Was zumindest mir recht negativ aufgestoßen ist sind das Script die Charaktere, FX und Dialoge, die mehr oder weniger amateurhaft daherdümpeln. Der Film ist eigentlich eine dauerhafte Hide and Seek Veranstaltung, die Guten verstecken sich, werden gefunden, fliehen, verstecken sich, werden gefunden usw, auf die Dauer wirds ein wenig eintönig, schlimmer finde ich dabei noch die GZSZ-förmige Struktur und Dialoge.
Also im Mittelpunkt steht ein 12jähriger Rotzlöffel (was ich sowieso liebe) der allein mit seiner Mutter lebt und dessen Vater verstorben ist. Doch haha, er ist nicht tot sondern nur zur dunklen Seite der Macht übergelaufen. Also schnappt sich Mami ihren Bruder, der mit seiner Tochter zusammen Mami bei der Flucht hilft, doch Bösepapi schnappt sich Brudertöchti und polt diese um, das diese Papi und Schwester von Papi (Also Mami vom 12 jährigen) verrät. Am Ende hat sich die Familie wieder lieb (also Mami u. Papi von Goof) und reitet in den Sonnenuntergang. Also wenn das kein Stoff für ne Soap ist.
Richtig spannend wirds immer dann, wenn die bösen Buben das jeweilige Versteck unserer Protagonisten ausfindig gemacht haben und denen anschließen saures gibt. Sobald sich die Guten in momentaner Sicherheit befinden, gibts leider nur pseudomelodramatischer und -religiöses Geschwätz nahe der Schmerzgrenze. Der Härtgrad ist dabei reichlich moderat, es wird zwar fleißig gestorben, aber viel mehr wie gelegentlich Einschüsse sind nicht zu verzeichnen. Aus der "eher peinlich Abteilung" kommen die Wolfsmasken, zudem verzichtet man auf eigentliche Verwandlungssequenzen komplett, nicht gerade der Joe Dante Standard.

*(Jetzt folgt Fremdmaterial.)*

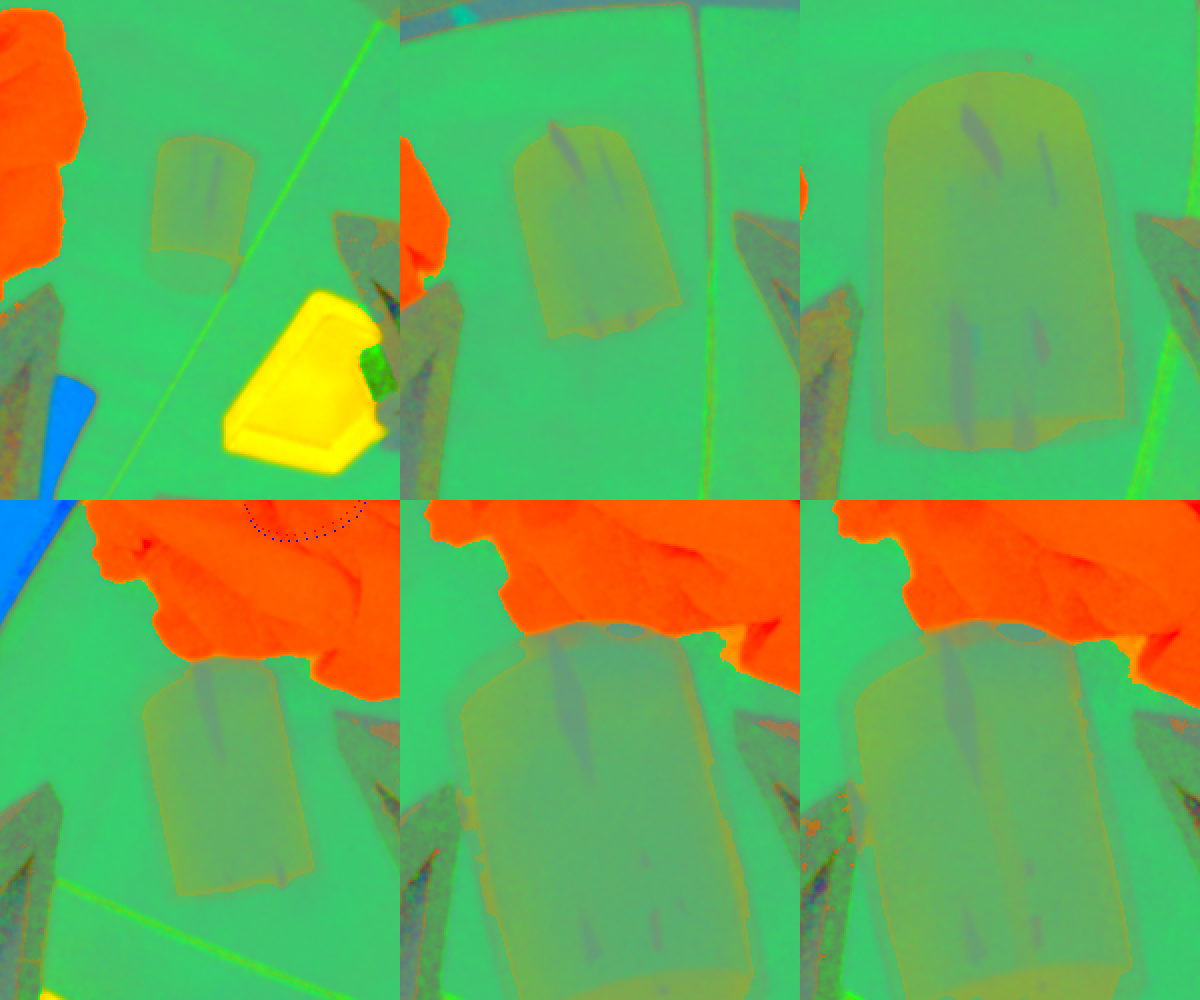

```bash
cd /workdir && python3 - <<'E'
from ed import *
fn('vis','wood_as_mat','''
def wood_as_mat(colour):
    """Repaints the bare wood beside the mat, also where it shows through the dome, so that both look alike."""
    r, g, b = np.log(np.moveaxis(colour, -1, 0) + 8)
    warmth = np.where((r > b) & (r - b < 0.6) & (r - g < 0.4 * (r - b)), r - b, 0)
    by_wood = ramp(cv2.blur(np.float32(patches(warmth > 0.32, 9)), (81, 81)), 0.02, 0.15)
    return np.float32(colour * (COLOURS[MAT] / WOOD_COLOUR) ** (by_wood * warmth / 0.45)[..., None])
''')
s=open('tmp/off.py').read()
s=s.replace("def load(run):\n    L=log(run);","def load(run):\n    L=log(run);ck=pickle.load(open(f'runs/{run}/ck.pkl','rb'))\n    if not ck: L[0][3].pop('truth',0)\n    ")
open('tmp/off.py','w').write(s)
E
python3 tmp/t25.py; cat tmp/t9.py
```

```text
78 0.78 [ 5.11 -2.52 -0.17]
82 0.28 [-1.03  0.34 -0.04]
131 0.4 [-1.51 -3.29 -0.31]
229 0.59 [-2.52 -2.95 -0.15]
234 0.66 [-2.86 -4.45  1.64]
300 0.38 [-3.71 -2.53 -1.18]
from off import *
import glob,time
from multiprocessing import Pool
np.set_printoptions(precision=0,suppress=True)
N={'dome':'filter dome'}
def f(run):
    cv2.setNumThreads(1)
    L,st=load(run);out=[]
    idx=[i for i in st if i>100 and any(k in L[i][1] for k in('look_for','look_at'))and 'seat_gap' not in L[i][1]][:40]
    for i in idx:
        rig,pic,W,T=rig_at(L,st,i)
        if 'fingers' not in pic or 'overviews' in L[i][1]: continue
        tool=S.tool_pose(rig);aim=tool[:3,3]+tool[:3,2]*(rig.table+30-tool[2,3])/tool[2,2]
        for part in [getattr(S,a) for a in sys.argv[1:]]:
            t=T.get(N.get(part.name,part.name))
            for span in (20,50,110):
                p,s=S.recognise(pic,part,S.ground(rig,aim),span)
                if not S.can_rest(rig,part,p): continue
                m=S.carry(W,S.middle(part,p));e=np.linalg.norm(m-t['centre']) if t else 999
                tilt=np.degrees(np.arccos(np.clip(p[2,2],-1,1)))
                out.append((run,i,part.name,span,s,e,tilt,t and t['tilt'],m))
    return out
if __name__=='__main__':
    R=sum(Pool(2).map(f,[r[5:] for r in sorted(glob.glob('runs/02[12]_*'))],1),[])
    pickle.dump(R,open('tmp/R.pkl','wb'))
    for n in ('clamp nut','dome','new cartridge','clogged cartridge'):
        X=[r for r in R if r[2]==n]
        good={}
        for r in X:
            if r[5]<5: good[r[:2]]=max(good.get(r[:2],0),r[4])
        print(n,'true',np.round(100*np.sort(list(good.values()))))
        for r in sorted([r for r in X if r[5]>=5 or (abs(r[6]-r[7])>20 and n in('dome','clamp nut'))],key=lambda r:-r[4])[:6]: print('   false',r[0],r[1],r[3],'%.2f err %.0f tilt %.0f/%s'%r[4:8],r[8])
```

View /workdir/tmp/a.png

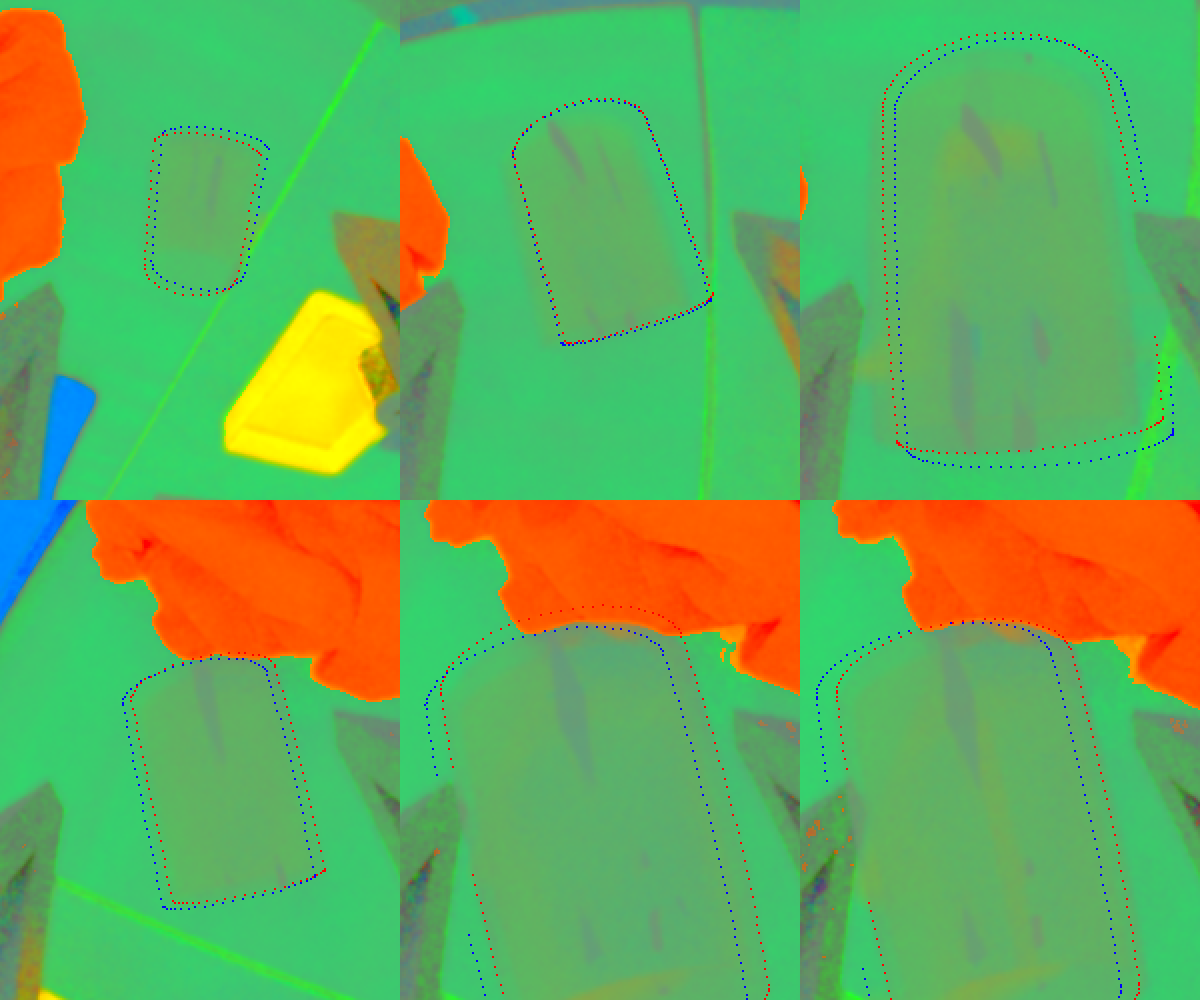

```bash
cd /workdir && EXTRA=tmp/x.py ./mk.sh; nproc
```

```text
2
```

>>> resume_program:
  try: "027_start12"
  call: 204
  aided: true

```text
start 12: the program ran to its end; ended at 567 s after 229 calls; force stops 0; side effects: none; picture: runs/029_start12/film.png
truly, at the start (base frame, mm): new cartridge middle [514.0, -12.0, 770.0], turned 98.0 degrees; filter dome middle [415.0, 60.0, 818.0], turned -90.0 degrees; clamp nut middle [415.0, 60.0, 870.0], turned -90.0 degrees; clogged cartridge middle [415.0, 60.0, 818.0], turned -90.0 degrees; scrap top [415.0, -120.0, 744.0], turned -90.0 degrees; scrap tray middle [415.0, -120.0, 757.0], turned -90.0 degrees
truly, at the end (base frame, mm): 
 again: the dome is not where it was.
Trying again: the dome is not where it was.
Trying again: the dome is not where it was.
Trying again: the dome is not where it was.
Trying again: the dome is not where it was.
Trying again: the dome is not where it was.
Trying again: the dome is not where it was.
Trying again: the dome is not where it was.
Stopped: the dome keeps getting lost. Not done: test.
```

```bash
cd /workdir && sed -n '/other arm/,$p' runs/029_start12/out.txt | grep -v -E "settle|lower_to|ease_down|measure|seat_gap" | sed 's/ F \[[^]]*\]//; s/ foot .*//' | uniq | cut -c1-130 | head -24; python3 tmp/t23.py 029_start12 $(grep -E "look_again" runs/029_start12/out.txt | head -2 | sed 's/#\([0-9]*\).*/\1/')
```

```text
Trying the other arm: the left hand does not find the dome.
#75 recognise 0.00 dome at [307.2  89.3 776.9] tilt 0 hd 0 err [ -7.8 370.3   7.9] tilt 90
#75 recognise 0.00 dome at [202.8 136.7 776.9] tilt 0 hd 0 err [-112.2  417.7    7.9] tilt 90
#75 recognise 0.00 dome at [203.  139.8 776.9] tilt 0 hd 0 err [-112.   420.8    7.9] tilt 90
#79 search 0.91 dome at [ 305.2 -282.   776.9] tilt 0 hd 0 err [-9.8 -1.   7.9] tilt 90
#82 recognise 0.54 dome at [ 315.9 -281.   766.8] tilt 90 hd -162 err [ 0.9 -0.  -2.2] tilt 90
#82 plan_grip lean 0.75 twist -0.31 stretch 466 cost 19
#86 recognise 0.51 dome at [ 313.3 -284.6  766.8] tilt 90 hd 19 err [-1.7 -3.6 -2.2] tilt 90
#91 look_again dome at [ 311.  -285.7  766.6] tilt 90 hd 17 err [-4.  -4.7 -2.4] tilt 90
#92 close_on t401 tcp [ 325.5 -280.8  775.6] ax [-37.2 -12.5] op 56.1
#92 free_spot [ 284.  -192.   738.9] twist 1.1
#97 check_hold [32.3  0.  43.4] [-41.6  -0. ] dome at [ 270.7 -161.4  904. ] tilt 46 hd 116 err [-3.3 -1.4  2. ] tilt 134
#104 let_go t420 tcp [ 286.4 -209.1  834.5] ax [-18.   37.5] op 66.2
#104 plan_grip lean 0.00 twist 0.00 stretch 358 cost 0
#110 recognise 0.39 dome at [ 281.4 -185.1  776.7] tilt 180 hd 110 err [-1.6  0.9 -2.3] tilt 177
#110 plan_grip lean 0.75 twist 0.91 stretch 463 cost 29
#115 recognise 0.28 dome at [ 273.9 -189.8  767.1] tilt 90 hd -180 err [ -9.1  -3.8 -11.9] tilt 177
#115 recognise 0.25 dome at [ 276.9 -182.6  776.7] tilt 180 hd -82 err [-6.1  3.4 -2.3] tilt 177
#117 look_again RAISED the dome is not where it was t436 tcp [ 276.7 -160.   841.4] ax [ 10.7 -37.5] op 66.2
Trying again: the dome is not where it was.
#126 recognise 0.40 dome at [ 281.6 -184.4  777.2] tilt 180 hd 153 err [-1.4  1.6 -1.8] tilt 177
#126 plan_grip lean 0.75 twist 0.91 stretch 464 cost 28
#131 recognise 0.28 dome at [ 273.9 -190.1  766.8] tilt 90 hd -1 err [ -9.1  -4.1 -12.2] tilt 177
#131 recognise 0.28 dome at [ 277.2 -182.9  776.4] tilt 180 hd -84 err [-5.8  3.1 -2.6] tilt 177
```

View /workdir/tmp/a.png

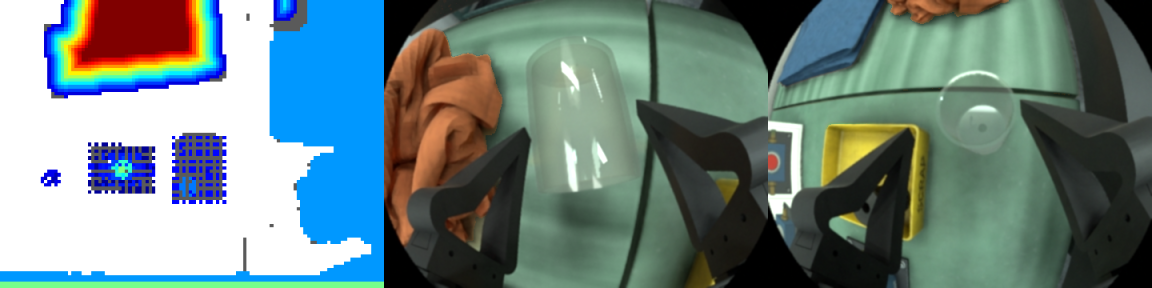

Der Film ist ein ziemlich seichter Verteter der Lycanthropen Reihe, es gibt mittlerweile dutzende von besseren Werken zu dieser Tierhorrorthematik, wers etwas dramatisch im Sinne von Tragik, Familie, Ethik und Werte mag, kann mal reinschauen, mir wars zuviel davon.
Ist man eigentlich ein schlechter Mensch, wenn man bei Filmen die Bösewichter anfeuert?